TÉO BECHER
EMMÊLEMENT ET AUTRES HISTOIRES DE FORÊTS
Téo Becher is one of the laureates of the Résidence 1+2 #2023.
For his series Emmêlement et autres histoires de forêts, he accompanied researchers from the laboratoire GEODE (Géographie de l’Environnement) in Toulouse (GEODE – CNRS/Université Toulouse Jean Jaurès) on field trips. Téo’s questions are rooted in the incessant opposition between nature and culture. The photographer includes in his approach a major issue: the impact of human activity on the landscape. Téo is also interested in scientific and museum representations of nature, photographing researchers’ samples in the laboratory, as well as certain artifacts on display at the Muséum d’Histoire Naturelle in Toulouse.
These images question the establishment of a relationship with the world through the visual production of science, and the ways in which this production is shown to the public, according to a strict classification that reinforces the separation between nature and culture. By exploring the mountains and forests of the Occitan region, the aim is to analyze our perception of what we call nature. What concrete consequences does this perception have?
Téo Becher invites us to rethink the way we look at our environment, and makes us aware of the importance of making it more complex.

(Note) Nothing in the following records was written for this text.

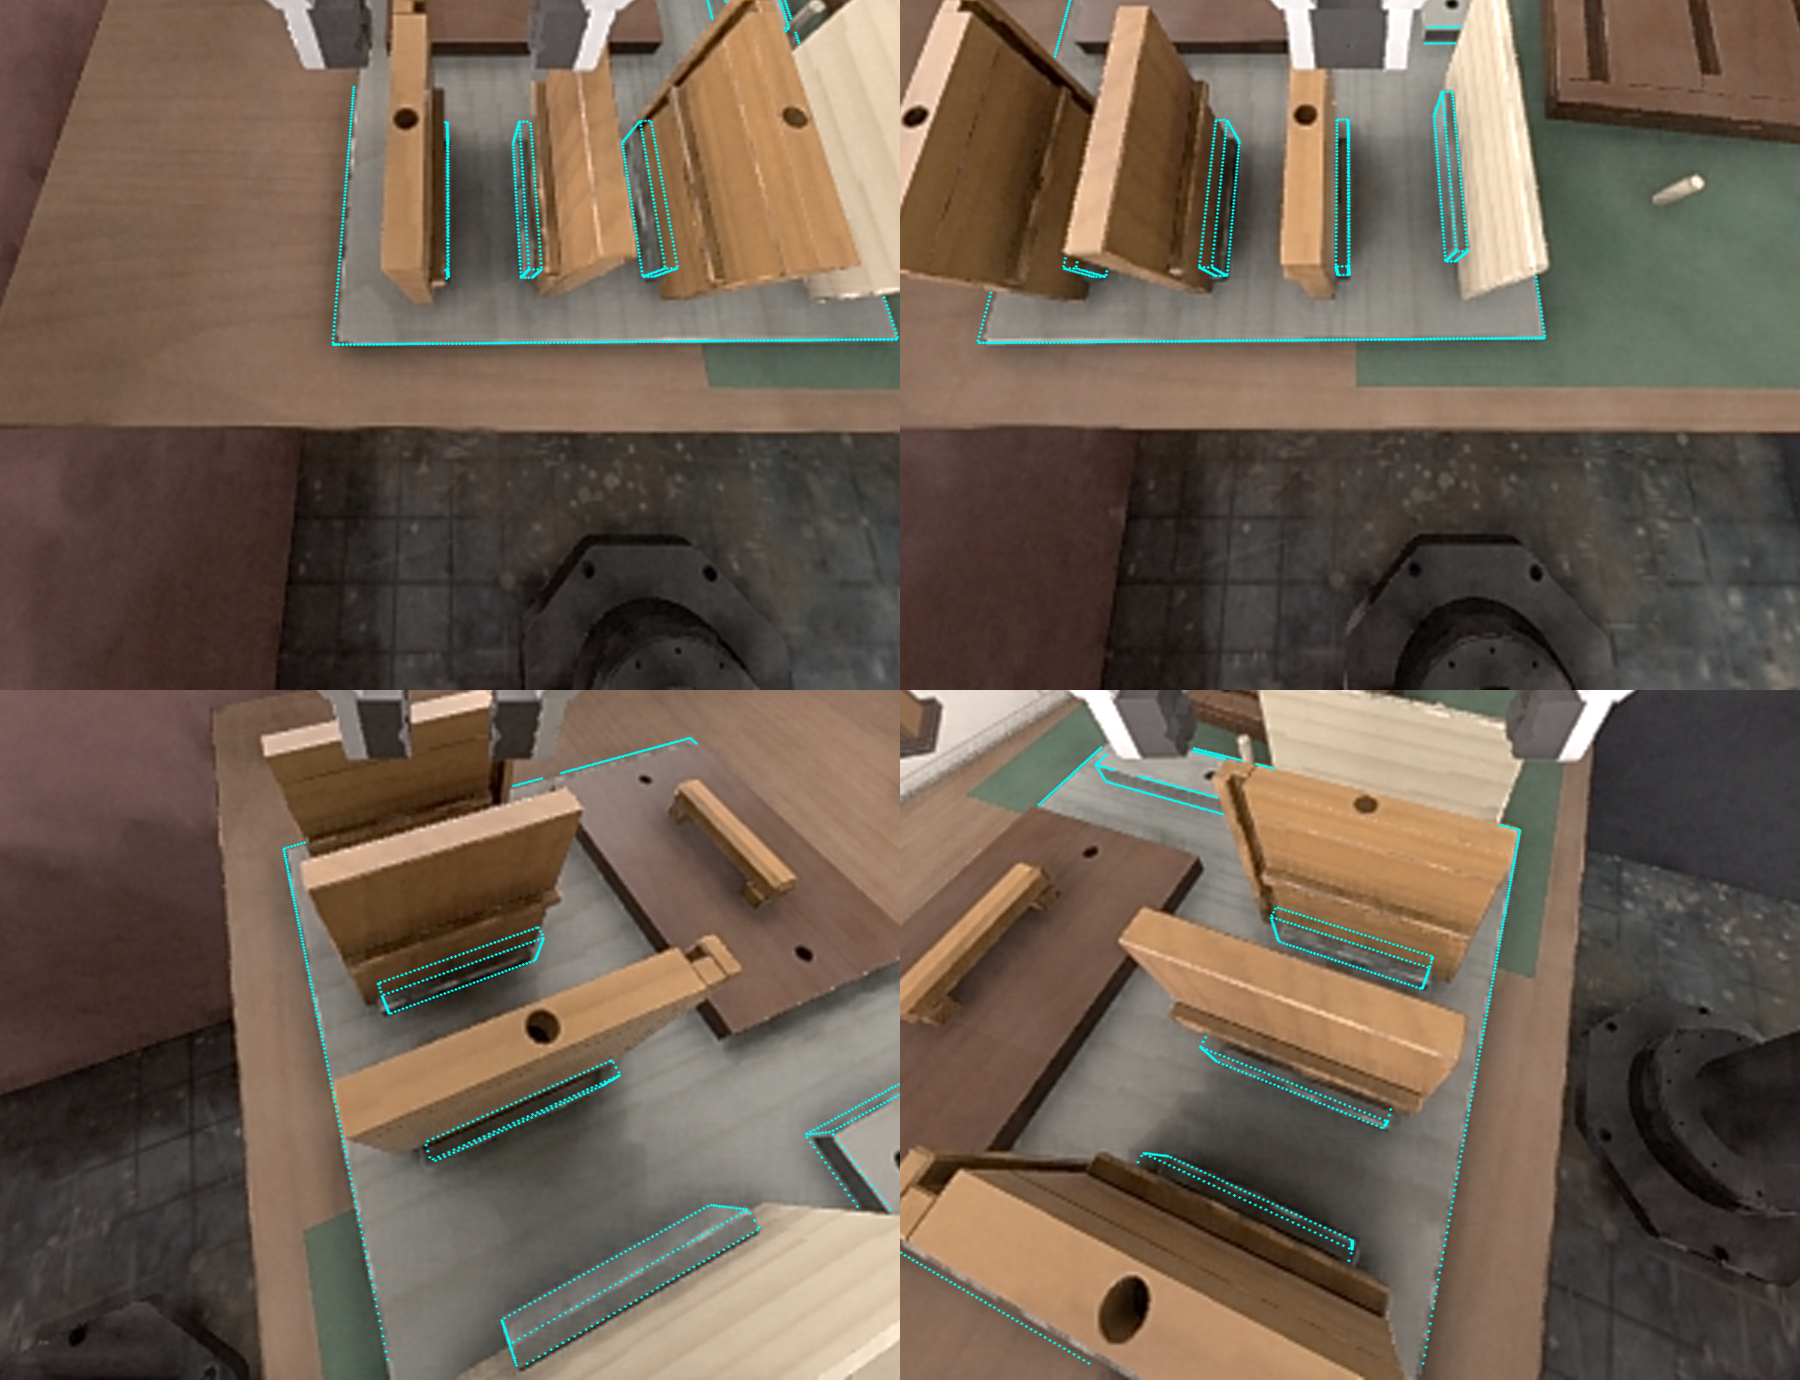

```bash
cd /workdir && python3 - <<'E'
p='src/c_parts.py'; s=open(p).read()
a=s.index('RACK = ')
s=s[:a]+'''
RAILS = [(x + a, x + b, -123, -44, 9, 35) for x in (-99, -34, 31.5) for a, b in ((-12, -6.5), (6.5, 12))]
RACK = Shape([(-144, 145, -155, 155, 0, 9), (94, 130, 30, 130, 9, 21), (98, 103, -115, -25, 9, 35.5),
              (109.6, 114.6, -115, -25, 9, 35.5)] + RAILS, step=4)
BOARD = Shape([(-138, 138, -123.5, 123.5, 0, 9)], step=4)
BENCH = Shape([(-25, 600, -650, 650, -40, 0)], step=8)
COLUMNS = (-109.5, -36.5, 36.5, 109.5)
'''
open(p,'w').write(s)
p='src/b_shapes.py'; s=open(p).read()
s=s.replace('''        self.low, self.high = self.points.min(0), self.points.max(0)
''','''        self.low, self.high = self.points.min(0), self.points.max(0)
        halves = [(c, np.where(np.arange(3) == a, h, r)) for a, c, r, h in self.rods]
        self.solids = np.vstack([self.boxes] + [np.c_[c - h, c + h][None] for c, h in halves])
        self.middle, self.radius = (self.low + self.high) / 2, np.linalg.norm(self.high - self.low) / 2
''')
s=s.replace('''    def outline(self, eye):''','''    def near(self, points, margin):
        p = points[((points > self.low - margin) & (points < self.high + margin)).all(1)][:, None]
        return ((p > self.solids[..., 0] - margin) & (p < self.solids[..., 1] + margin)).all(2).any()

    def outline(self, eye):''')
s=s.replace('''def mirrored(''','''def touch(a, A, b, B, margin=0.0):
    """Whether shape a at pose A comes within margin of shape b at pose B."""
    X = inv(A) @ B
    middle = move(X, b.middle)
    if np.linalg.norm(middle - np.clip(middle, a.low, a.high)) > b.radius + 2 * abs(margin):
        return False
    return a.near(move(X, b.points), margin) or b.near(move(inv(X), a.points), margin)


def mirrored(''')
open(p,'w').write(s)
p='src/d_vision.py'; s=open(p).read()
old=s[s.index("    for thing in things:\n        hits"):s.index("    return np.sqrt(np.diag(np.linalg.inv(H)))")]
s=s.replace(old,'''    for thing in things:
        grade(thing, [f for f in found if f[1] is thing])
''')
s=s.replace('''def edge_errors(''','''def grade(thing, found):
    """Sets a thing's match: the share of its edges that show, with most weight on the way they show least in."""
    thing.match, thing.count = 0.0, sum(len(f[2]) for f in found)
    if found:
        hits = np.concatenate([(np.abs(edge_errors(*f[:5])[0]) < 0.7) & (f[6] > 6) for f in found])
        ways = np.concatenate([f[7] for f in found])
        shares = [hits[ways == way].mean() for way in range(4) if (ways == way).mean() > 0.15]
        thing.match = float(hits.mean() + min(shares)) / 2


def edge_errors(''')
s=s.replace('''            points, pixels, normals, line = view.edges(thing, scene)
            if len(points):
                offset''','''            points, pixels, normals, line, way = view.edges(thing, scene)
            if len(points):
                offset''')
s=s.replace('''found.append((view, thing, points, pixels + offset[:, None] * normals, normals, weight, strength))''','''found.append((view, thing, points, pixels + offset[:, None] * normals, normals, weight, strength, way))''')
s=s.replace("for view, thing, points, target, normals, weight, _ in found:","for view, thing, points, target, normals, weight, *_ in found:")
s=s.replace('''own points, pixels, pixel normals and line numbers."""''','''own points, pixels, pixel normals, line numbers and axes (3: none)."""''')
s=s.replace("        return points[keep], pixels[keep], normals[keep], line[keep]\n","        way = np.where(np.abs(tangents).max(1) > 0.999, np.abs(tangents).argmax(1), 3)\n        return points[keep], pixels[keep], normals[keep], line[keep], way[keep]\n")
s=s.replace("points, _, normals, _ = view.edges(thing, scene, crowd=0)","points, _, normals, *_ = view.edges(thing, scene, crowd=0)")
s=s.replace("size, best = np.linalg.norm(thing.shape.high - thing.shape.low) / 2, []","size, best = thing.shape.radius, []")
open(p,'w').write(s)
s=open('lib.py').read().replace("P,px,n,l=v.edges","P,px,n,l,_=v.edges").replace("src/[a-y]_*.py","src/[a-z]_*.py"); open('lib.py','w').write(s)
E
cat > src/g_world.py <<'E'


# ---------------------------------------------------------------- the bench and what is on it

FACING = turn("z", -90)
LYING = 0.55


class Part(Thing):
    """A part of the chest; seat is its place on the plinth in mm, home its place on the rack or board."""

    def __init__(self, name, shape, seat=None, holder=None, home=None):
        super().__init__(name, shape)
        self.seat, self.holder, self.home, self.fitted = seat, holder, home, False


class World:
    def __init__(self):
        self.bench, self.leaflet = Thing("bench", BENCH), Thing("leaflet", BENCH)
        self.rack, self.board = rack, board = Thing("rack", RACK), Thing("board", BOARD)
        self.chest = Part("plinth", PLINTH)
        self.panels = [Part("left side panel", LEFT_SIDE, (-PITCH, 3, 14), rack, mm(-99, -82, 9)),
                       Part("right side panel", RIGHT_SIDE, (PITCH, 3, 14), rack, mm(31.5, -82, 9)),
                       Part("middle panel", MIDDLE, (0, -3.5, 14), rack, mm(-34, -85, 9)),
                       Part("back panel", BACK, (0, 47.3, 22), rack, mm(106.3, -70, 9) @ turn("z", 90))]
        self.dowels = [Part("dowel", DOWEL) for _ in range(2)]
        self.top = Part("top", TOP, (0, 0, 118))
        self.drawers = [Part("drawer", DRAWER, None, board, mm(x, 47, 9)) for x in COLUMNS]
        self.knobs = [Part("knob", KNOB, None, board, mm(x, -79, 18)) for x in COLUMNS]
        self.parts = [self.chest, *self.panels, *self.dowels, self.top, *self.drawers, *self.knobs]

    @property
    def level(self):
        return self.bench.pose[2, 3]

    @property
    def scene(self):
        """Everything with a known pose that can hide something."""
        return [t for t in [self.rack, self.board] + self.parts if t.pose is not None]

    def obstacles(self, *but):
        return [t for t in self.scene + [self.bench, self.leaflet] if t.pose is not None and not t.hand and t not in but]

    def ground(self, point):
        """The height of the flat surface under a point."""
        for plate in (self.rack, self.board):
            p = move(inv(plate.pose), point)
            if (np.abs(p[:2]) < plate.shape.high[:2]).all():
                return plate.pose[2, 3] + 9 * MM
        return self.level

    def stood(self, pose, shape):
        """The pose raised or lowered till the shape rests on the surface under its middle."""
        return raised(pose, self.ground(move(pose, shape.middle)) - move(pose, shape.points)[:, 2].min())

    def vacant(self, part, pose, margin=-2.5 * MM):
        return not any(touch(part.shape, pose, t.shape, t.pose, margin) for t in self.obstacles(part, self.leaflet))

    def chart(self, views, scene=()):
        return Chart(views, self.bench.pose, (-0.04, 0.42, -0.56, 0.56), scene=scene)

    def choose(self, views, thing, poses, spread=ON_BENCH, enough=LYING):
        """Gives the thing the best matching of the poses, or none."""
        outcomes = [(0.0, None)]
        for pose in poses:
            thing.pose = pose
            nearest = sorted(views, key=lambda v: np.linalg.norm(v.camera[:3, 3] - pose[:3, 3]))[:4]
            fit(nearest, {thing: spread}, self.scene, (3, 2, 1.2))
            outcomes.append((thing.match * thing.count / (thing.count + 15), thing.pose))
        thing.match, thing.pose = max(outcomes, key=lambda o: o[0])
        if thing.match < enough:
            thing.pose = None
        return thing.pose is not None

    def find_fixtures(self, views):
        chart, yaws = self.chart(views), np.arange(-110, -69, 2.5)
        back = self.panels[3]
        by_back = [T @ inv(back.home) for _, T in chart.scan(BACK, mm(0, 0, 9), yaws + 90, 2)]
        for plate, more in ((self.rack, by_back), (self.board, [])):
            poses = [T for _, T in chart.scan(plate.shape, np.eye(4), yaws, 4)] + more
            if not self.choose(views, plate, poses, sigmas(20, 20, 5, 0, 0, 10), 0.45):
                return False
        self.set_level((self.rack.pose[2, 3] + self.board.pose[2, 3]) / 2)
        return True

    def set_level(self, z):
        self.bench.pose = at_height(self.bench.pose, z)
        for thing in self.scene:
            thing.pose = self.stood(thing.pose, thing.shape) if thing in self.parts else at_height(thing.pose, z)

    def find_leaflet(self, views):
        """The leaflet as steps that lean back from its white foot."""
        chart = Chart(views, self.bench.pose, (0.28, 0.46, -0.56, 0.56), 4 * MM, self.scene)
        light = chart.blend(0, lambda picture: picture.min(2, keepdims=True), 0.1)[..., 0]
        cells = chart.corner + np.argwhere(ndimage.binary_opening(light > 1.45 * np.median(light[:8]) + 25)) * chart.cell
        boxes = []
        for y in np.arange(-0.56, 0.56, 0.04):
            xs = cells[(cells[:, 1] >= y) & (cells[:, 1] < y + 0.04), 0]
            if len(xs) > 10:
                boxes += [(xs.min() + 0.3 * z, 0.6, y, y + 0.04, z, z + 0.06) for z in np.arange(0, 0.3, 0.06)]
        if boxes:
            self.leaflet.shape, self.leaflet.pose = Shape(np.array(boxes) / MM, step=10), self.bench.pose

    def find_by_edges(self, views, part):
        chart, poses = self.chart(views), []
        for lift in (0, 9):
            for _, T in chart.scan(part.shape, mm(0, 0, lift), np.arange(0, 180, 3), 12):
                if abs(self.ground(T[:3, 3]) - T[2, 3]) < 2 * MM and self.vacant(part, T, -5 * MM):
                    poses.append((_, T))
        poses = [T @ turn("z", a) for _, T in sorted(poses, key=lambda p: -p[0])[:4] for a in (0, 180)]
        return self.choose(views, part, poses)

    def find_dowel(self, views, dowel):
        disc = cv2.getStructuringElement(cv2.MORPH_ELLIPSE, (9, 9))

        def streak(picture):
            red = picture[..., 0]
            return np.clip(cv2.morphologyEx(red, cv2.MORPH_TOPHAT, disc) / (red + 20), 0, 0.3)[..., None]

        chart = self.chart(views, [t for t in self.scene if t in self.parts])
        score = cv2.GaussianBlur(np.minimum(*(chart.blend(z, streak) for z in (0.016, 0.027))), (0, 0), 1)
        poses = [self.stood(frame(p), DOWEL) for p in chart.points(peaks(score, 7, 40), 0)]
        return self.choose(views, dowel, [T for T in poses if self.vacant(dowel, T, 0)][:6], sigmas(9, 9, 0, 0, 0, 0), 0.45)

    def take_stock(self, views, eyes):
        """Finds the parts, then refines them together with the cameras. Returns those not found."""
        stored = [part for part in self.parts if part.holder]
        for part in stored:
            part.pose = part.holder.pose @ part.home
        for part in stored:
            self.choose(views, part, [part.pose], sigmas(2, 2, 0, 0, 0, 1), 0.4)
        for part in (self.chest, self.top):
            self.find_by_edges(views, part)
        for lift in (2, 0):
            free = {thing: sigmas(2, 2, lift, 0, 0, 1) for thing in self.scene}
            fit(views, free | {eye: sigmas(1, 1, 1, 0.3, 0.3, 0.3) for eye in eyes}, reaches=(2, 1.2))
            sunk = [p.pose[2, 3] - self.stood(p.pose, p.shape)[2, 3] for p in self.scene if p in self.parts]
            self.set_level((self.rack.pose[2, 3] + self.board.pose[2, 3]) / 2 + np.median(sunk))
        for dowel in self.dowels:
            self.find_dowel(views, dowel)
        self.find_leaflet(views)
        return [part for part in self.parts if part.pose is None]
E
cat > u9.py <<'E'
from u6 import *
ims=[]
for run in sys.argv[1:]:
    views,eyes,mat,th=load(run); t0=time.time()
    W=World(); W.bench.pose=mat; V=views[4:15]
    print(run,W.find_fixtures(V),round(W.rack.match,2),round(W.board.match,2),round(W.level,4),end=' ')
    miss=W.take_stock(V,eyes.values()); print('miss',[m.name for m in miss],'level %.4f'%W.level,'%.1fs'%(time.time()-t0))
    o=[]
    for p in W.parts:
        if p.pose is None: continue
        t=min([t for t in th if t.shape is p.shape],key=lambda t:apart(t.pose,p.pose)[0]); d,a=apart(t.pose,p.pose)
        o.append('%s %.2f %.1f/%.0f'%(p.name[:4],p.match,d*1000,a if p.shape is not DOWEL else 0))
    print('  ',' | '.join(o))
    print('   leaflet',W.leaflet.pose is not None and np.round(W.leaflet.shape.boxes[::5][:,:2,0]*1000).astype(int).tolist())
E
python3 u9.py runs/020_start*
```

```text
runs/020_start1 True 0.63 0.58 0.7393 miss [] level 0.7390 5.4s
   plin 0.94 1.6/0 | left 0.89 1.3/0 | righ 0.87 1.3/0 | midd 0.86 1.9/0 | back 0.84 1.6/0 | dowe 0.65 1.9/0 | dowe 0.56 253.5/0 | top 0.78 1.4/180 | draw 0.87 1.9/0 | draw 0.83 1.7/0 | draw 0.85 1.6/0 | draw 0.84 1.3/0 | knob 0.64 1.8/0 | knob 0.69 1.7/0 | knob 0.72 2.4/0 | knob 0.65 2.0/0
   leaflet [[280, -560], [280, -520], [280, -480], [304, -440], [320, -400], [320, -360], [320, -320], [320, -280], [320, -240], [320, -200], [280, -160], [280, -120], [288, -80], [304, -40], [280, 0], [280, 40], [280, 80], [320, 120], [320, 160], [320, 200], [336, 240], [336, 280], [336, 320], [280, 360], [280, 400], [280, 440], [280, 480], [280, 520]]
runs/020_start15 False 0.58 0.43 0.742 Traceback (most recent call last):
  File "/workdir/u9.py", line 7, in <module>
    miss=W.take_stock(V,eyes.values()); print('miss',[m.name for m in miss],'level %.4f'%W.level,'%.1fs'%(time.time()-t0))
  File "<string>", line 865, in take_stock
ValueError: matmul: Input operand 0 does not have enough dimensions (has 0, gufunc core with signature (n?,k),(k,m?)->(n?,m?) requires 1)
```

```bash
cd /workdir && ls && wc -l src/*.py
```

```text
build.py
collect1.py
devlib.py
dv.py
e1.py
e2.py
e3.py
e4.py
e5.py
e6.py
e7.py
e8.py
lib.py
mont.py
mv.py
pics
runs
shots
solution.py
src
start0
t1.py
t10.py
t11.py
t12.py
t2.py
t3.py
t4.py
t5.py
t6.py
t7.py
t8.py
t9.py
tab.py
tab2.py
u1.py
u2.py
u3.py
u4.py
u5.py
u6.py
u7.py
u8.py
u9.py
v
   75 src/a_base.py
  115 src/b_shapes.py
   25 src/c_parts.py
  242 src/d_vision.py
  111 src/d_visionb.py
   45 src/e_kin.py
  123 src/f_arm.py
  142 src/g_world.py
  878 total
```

Téo Becher (1991-) was born in France and now lives in Brussels. His photographic work focuses on the complex relationship between nature and culture. His photographs suggest the trace of human intervention in different environments, transformed according to human needs.
A new era of bonds
The series Emmêlement et autres histoires de forêts questions the notions of nature and culture, interrogating the limits, edges and interactions between these two concepts built on antagonisms that can be considered relatively false or mystifying. Accompanied by researchers from the laboratoire Géographie de l'Environnement (GEODE - CNRS/Université Toulouse Jean Jaurès) in Toulouse, Téo Becher walked in natural spaces - mountains and forests - in search of the traces left by humans in the landscape.
At what point do we distinguish between an intervention that transforms the environment and its full integration into the environment?
When can we consider that the orthesis, or any structure placed in the territory by modifying it, has lost its power of artificialization?
Should we simply wait for time to do its work and smooth the eyes of the viewer?
The anthropologist Philippe Descola has clearly shown in his major works that the Western dualism between nature and culture is far from being self-evident everywhere on the planet, and that there are many other ways of objectifying the world and others. The concept of nature has thus nothing natural about it, as well as that of landscape, which is an aesthetic and social construction, the framing of a place being able to proceed from a will to control the space to reduce its complexity and mobility.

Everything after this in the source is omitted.